3.4.1. Comparison to SDSS [O ii] Line Fluxes

Since the HETDEX survey fields lie completely within the SDSS footprint, we can compare spectra that are in common between the two surveys. Figure 9 presents HETDEX measurements of the continuum-subtracted emission-line fluxes for [O ii] emitting galaxies found in the MPA-JHU value-added catalogs from SDSS DR8 27 (based on the methods described in Brinchmann et al. 2004; Tremonti et al. 2004). In the top-left, for optimal comparison, the HETDEX line fluxes are measured in a circular 3'' diameter aperture to match the 3'' diameter fibers of SDSS. The figure demonstrates that for forced aperture line fluxes, the HETDEX measurements are well matched to SDSS 3'' values to an rms of 26% for objects with line fluxes above of ∼3 × 10−16 erg s−1 cm−2. Differences in positioning are mitigated by placing apertures exactly at the location quoted by SDSS; however, the derived line fluxes also depend on how the continuum is measured, and our IFU data have a different spatial profile than that of the single SDSS fiber.

Figure 9.

Figure 9. HETDEX [O ii] line fluxes compared to SDSS [O ii] line fluxes.

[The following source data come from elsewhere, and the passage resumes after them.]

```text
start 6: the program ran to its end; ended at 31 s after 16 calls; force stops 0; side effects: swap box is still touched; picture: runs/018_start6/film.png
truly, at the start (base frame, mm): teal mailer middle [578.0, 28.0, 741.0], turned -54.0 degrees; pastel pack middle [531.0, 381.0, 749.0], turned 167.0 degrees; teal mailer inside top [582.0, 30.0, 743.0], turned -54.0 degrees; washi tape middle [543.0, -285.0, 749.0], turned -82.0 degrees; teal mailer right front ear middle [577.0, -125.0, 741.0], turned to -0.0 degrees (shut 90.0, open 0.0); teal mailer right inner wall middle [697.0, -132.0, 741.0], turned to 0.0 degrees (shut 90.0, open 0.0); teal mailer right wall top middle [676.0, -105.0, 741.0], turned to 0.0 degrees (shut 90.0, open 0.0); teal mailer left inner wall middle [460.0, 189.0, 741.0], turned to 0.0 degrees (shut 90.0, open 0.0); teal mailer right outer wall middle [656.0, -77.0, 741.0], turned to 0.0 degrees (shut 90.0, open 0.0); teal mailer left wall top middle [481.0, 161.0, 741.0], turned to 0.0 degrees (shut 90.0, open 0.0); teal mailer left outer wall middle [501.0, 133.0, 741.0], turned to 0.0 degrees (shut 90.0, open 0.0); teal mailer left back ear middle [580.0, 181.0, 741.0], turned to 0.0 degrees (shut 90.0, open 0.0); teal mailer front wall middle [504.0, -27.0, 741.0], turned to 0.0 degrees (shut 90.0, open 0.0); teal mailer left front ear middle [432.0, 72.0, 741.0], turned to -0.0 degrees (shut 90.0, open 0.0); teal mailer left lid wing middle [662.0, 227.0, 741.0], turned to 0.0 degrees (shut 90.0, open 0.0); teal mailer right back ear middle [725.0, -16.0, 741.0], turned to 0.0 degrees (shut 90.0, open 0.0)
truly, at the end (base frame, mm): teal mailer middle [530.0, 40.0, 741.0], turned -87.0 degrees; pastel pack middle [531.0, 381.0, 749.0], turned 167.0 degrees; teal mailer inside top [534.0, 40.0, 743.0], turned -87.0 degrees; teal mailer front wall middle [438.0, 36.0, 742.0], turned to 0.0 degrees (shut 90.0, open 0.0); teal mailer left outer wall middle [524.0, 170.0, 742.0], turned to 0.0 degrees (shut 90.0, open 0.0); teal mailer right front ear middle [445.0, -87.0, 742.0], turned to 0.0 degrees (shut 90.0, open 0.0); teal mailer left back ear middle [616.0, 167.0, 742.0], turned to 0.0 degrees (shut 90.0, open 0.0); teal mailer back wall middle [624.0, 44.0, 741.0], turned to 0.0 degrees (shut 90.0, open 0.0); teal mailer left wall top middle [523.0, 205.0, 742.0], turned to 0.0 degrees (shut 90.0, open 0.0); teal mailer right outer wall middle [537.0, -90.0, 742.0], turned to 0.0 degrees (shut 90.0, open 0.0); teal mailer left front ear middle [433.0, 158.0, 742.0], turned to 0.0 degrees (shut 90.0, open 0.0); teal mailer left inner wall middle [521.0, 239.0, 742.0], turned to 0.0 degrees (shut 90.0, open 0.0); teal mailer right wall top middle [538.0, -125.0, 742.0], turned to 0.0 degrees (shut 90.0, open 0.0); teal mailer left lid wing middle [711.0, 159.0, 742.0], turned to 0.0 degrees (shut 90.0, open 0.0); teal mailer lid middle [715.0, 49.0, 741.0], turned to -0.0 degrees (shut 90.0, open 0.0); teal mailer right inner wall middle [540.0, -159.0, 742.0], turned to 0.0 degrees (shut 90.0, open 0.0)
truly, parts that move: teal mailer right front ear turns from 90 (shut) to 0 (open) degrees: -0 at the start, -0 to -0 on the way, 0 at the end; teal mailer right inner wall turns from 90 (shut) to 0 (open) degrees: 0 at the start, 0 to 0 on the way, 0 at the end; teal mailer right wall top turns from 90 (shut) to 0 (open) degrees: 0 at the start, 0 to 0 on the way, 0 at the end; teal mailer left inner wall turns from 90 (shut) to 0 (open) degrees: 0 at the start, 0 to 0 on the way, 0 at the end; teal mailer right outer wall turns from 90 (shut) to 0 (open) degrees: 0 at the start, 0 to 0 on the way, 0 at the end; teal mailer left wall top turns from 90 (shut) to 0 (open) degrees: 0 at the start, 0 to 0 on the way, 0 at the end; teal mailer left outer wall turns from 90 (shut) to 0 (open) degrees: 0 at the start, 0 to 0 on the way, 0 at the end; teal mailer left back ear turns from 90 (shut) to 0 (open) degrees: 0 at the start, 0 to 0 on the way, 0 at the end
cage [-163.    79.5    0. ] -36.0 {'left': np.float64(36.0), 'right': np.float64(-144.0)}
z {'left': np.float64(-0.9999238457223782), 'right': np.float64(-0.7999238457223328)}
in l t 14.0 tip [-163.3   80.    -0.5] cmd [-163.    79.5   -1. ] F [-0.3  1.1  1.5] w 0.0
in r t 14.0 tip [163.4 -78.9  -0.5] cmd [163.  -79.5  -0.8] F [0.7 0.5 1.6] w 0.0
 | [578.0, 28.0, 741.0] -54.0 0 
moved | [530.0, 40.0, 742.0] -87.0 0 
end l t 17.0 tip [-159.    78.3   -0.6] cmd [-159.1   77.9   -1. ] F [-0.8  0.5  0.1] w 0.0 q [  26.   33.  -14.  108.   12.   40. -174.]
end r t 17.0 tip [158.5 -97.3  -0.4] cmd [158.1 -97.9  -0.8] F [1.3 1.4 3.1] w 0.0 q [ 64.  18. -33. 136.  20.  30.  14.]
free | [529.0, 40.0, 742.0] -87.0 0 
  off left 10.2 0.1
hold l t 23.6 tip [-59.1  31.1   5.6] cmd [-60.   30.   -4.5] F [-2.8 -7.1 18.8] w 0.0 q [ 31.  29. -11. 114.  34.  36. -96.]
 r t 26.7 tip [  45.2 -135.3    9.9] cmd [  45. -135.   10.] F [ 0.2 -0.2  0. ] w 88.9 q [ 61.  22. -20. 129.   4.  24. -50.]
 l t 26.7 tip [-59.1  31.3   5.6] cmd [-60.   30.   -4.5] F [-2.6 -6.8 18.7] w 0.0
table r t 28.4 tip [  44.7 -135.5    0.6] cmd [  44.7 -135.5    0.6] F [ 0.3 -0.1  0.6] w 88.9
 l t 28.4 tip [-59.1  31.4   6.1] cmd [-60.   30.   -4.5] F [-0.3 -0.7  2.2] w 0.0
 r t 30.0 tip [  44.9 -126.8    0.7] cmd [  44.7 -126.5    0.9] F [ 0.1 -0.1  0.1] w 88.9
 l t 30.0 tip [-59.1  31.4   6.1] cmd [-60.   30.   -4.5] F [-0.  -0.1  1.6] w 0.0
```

All units in 10−17 erg s−1 cm−2. The top-left panel is a comparison of 3'' diameter aperture [O ii] line flux measurements from HETDEX in which the continuum-subtracted [O ii] line fluxes within a 3'' diameter aperture are measured at the exact location of the SDSS fibers. The top-right panel shows the HETDEX pipeline continuum-subtracted [O ii] line fluxes, which are measured using PSF-weighted extracted spectra at the location of the object's peak [O ii]. The middle-left panel compares HETDEX aperture line fluxes with the SDSS. Here, the HETDEX values lie significantly above those of SDSS due to the larger aperture area. The middle-right shows the optimal HETDEX [O ii] line flux, which can be either from the HETDEX pipeline or the aperture flux measurement, depending on conditions. The range of major axis sizes for the HETDEX measurements is shown in the bottom-left panel and separations between HETDEX catalog detections and SDSS fiber positions is shown in bottom-right.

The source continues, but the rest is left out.